Templarios

Canal Historia

Fragmento

cap-2

1

El hierro y la fe

 

 

Hubo un tiempo en que Europa vivió en la anarquía y la oscuridad. Una era en que todo vestigio de orden, de justicia y de autoridad se había olvidado y había sido reemplazado por el ejercicio de la fuerza. Reyes y obispos palidecían ante el avance de los señores feudales que aprovecharon una época de inestabilidad para imponer su voluntad sobre una población atemorizada e ignorante. La espada y la lanza habían afianzado su lógica sangrienta sobre la ley y la administración que no hacía tanto se habían extendido por los territorios del Occidente europeo. En los siglos X y XI, puesto que éste es el período al que nos referimos, la única esperanza para la mayoría de los europeos se depositaba en una fe que los consolaba y dotaba de sentido a sus desdichadas vidas. La Iglesia estaba lejos de ser ejemplar y caritativa, pero poseía en su interior la suficiente vitalidad para seguir extendiendo su presencia junto al sufrido campesino o al valiente comerciante que se instalaba en las todavía balbucientes ciudades. Además, algunos de sus miembros eran lo bastante osados como para denunciar los excesos y reclamar los cambios que toda la sociedad sentía como indispensables.

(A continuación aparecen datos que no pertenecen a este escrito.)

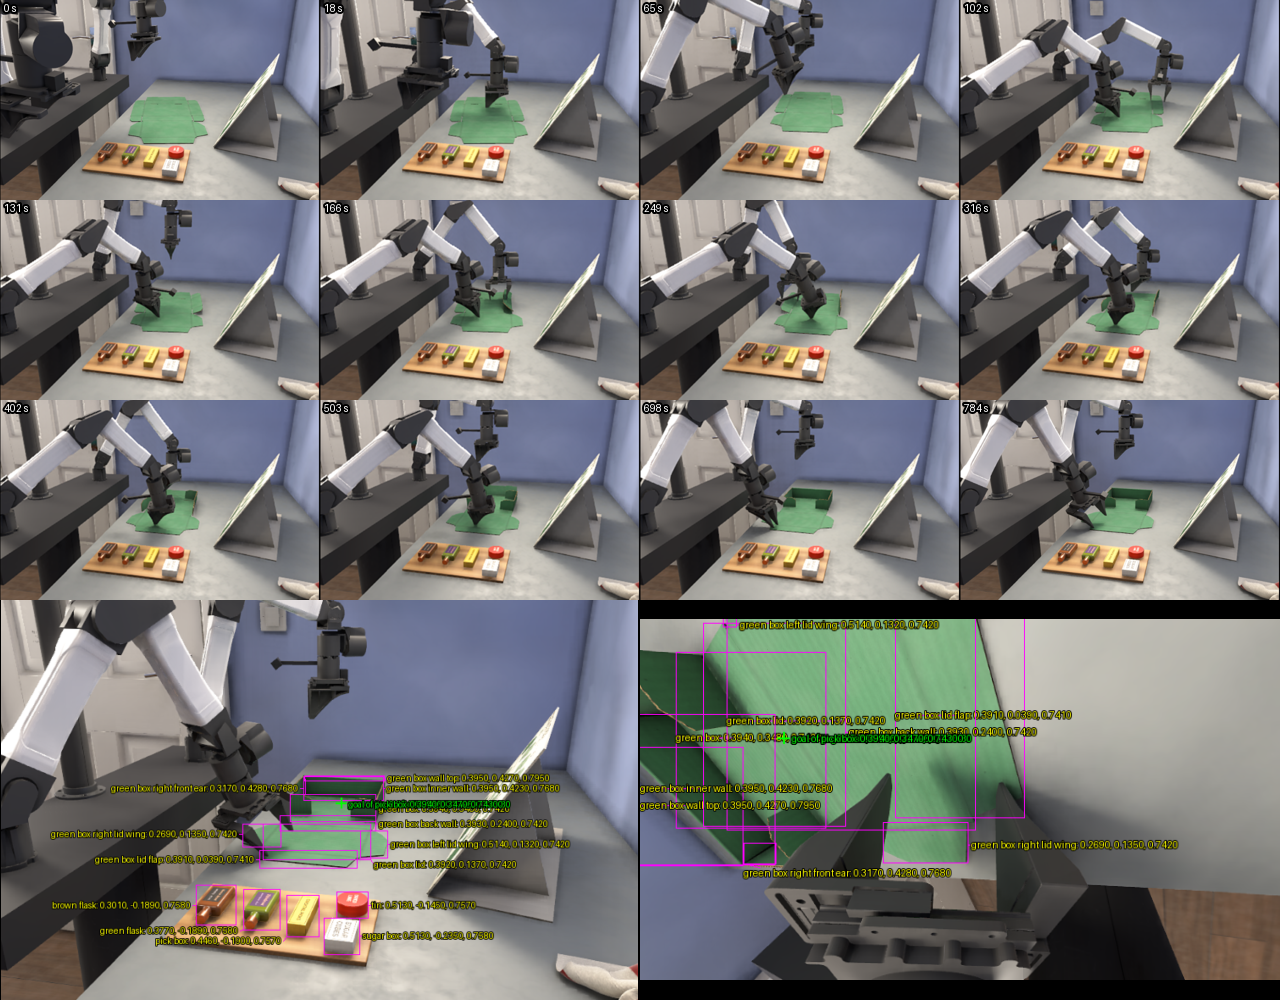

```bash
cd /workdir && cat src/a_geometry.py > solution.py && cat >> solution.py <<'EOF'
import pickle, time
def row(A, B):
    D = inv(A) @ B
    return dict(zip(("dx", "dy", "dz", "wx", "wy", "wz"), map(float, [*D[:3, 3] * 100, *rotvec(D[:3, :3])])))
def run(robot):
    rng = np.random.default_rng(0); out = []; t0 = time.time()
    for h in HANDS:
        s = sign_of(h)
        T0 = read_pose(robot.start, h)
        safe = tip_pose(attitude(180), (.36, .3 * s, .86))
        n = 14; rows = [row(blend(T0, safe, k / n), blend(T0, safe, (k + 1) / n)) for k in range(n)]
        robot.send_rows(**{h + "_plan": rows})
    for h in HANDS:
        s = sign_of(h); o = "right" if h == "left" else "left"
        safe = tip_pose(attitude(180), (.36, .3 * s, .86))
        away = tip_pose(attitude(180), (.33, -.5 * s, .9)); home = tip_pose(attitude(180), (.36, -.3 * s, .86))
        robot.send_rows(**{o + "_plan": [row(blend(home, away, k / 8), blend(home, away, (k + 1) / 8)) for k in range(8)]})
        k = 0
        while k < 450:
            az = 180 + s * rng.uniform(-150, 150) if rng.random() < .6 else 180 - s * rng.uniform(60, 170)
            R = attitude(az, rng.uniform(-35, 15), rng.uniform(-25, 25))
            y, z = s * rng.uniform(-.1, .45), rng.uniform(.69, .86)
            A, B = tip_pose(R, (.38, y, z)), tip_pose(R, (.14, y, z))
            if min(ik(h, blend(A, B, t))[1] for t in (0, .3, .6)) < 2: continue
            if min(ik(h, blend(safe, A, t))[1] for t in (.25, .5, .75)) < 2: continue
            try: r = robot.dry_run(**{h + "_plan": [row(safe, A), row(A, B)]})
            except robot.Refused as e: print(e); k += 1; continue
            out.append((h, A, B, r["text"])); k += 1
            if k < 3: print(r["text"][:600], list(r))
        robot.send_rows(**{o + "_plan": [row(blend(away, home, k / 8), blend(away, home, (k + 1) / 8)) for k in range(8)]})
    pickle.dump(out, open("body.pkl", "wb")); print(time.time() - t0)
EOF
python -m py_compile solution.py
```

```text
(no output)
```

Ésta es la historia de un tiempo en el que surgió un grupo de hombres que hizo del ejercicio de las armas una profesión y un medio de vida, que después sería conocido como «caballería». Y en el que también nacería una nueva espiritualidad más auténtica, más compasiva y más fuerte que haría de la búsqueda de la coherencia su bandera y de su cercanía al pueblo su ideal. Dos protagonistas cuyo encuentro daría pie a una de las aventuras más singulares de la Europa medieval, las Cruzadas, y al nacimiento de las órdenes militares, de las que el Temple fue la pionera.

La Edad Media es uno de los períodos históricos que más pasión despierta en el público general. Muchos de los ávidos lectores de divulgación y ficción histórica se sienten atraídos por el aliento épico y el exotismo que atribuyen a esta etapa. ¿Quién no se ha imaginado como alguno de los poderosos guerreros que poblaron aquellos siglos, como las damas que en determinados momentos cambiaron el destino de reinos enteros o como los míticos reyes cuyas leyendas resuenan todavía hoy? El Cid, Leonor de Aquitania o el rey Arturo son sólo algunas de las muchas figuras que podrían ilustrar con facilidad esos arquetipos y cuyas peripecias han hecho correr ríos de tinta.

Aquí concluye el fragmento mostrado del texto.